MK Tolak Permohonan Eks Dirut PLN
Berita

MK Tolak Permohonan Eks Dirut PLN

Permohonan agar KPK tidak diperbolehkan berkoordonasi dengan BPKP adalah tidak tepat dan bertentangan dengan tujuan pembentukan KPK.

ASH
Bacaan 2 Menit
Eks Dirut PLN Eddie Widiono Suwondho di pengadilan Tipikor Jakarta. Foto: Sgp
Eks Dirut PLN Eddie Widiono Suwondho di pengadilan Tipikor Jakarta. Foto: Sgp

MK menolak permohonan pengujian undang-undang yang diajukan eks Dirut PLN Eddie Widiono Suwondho.

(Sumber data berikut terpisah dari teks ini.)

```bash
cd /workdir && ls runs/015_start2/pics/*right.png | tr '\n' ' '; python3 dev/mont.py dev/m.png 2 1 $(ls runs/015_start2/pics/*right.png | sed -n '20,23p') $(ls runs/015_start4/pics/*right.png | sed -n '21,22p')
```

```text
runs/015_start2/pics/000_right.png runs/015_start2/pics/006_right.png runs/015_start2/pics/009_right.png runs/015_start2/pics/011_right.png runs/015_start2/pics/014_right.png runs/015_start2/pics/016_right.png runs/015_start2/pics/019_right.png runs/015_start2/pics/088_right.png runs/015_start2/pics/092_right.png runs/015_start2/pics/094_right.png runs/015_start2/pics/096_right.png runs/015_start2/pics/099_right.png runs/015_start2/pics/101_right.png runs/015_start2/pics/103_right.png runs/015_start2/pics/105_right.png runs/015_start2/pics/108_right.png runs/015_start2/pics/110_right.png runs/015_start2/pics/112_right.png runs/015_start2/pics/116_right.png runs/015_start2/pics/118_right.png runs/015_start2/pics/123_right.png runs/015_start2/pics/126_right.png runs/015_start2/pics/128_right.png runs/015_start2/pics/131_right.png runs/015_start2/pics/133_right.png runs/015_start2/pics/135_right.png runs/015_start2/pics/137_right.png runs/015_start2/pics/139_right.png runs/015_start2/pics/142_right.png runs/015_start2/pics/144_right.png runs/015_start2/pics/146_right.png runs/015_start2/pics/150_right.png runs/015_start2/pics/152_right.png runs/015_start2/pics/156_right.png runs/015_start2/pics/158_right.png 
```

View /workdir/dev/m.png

Permohonan ini diajukan karena Eddie keberatan atas berlakunya Pasal 6 huruf a UU No. 30 Tahun 2002 tentang KPK, berikut penjelasannya. “Menolak permohonan pemohon untuk seluruhnya,” kata Ketua Majelis MK, Moh Mahfud MD di ruang sidang MK, Selasa (23/10).

Mahkamah menilai kewenangan BPKP dan BPK masing-masing telah diatur secara jelas dalam perundang-undangan. Lagipula, dalam rangka pembuktian tindak pidana korupsi, KPK tidak hanya bisa berkoordinasi dengan BPKP dan BPK, tetapi juga dengan instansi lain yang dapat menunjukkan kebenaran materiil dalam perhitungan keuangan negara guna membuktikan sebuah perkara korupsi.

Mahkamah menegaskan KPK sebagai lembaga peradilan korupsi memiliki kewenangan untuk meminta dan menggunakan informasi tentang kegiatan pemberantasan korupsi kepada instansi terkait untuk kepentingan penyidikan.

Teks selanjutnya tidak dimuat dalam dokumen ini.